Pricing remains high in Europe, and with OEMs struggling in the face of a price war in China, and likely increased price pressures in the US from new tariffs, carmakers will do their best to retain high pricing in Europe going forward. That said, there are some positive factors when considering affordability. The ongoing reduction in interest rates is certainly helpful for vehicle financing; meanwhile, more affordable vehicles are being ramped up this year. However, these factors will not drastically change the high pricing environment.

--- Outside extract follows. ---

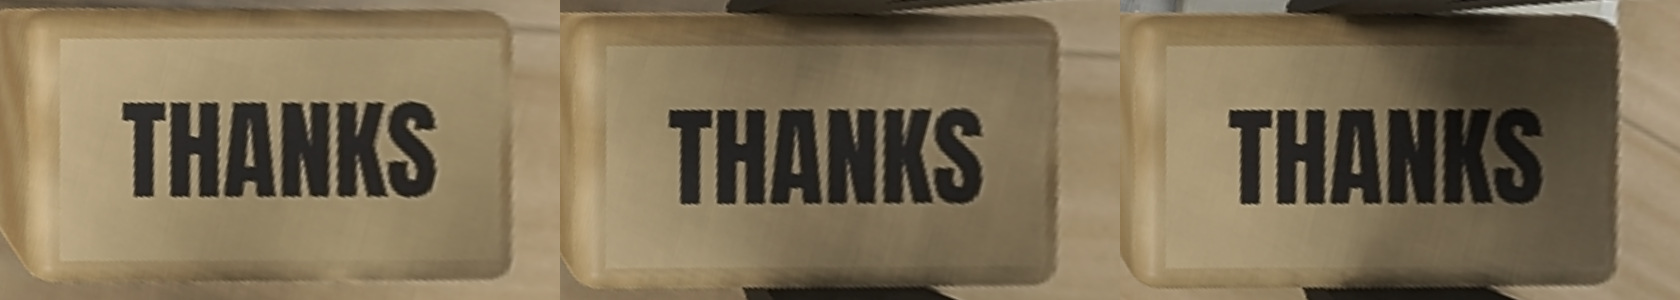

The outlook for 2025 is now more subdued because of the growing concerns over international trade and the strength of the overall economy. Among key global markets, Western Europe looks set to remain the biggest laggard by far in terms of recovery versus pre-pandemic. Western Europe’s car market last peaked at 14.3 million units in 2017 before plummeting to under 11 million units a year through the pandemic and its after-effects (supply shortages).
Globaldata analyst Jonathon Poskitt neatly puts the industry’s current situation in perspective. “Look, it’s been a growth trajectory for global sales since the lows of a few years ago and the whole industry has to be grateful for that – of course. But there are issues with transaction prices and affordability as well as a pretty brutal price war in China.
“Furthermore, serious geopolitical concerns are very much front of mind for many and there are real risks associated with rising trade protectionism and what that potentially means for the global economy. With its international operations, the auto industry feels these things – potential headwinds – very acutely.
“At the same time, manufacturers also have to navigate the energy transition and maintain competitiveness in new advanced technologies, which tend to be expensive. Investment strategies have never been subject to such complexities. It’s a lot to deal with in terms of both corporate strategies and shorter-term operational priorities.
“The reduced size of the overall demand pie is not exactly helping. For Western Europe, a forecast market of 11.6 million units in 2025 is pretty disappointing when seen in the context of what was a ‘normal’ car market not so long ago.”